According to Wilson’s family, she was arrested on charges of assault after a physical altercation on the evening of March 26, 2016. On Easter Sunday morning, Wilson called home to give the family details of her upcoming hearing, which was scheduled for the following Tuesday, and to sing Happy Birthday to her mother. At the end of the call Wilson said she would call back later that evening, but she never did.

“She planned on coming to my house in Riverside after she was released. She told us to come to court because she was coming back home with me,” Wilson’s cousin, Quanesha Francis, said.

The family went to court Tuesday, but Wilson never showed. And after sitting through both the morning and afternoon session, the family questioned court officials who said Wilson’s name was not on the calendar at all.

When the family called the jail for answers, they were given a contact number for which they were told was for an investigator. According to the family, instead, that number was to the morgue.

The coroner had Wilson’s time of death listed at 9:24 a.m. on March 27, just shy of two hours after she spoke with her family on the phone.

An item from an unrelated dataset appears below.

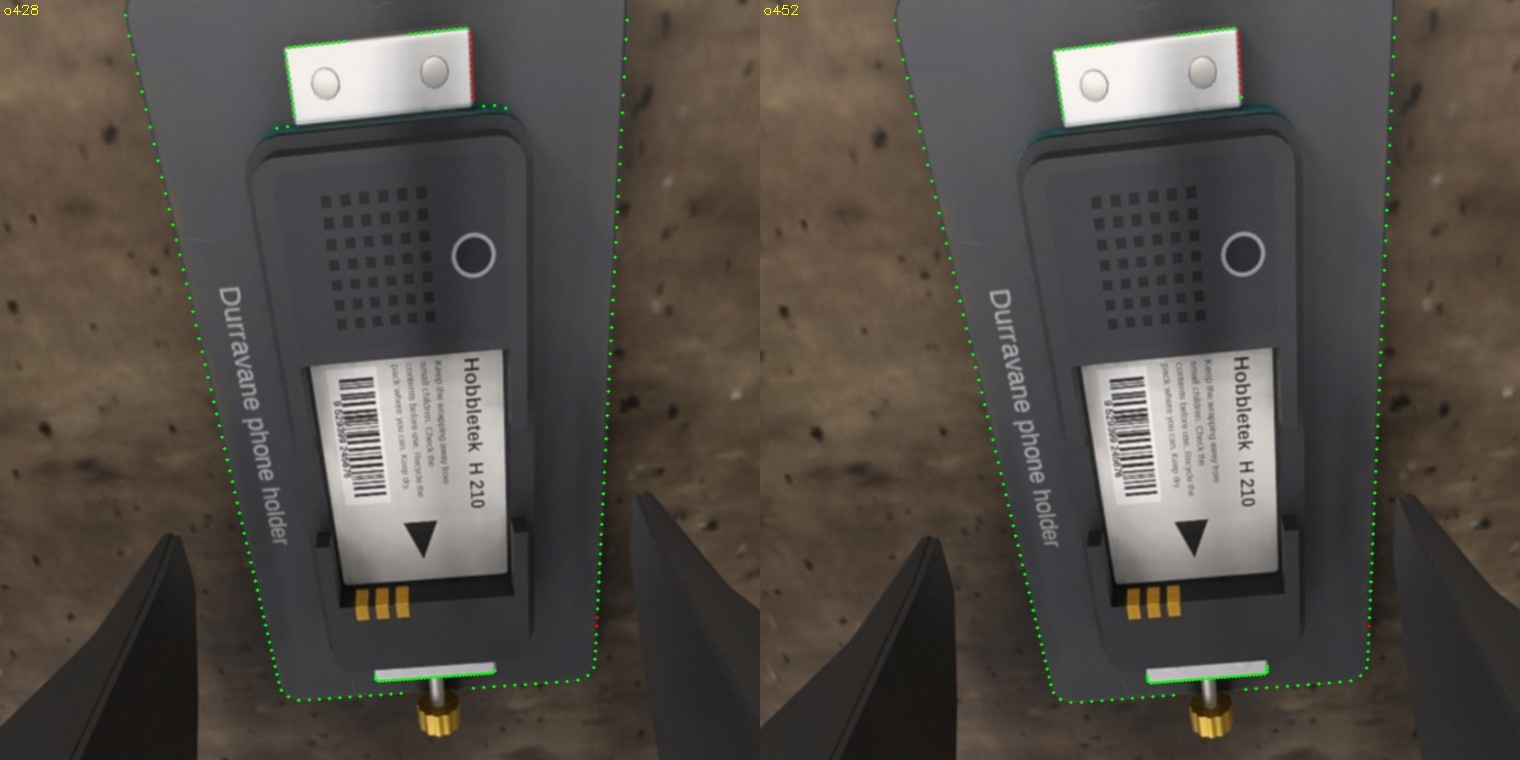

Wilson’s family has since enlisted the help of the NAACP to get answers for what happened to Wakiesha. According to Francis, they were told Wilson argued with an officer because she was tired and refused to be moved from her cell to a different one. Shortly after that, is when she was found dead.

Jail officials reportedly claimed that after Wilson’s body was discovered, it was sent to USC Medical Center, but after contacting the hospital, the family was told there was no record of Wilson being there. To this date, Wilson’s body still has not been released from the coroner.

These inconsistencies have caused Wilson’s family to suspect that there may be a cover-up related to her death, reminding the public that Wakiesha had a 13-year-old son, and was not suicidal.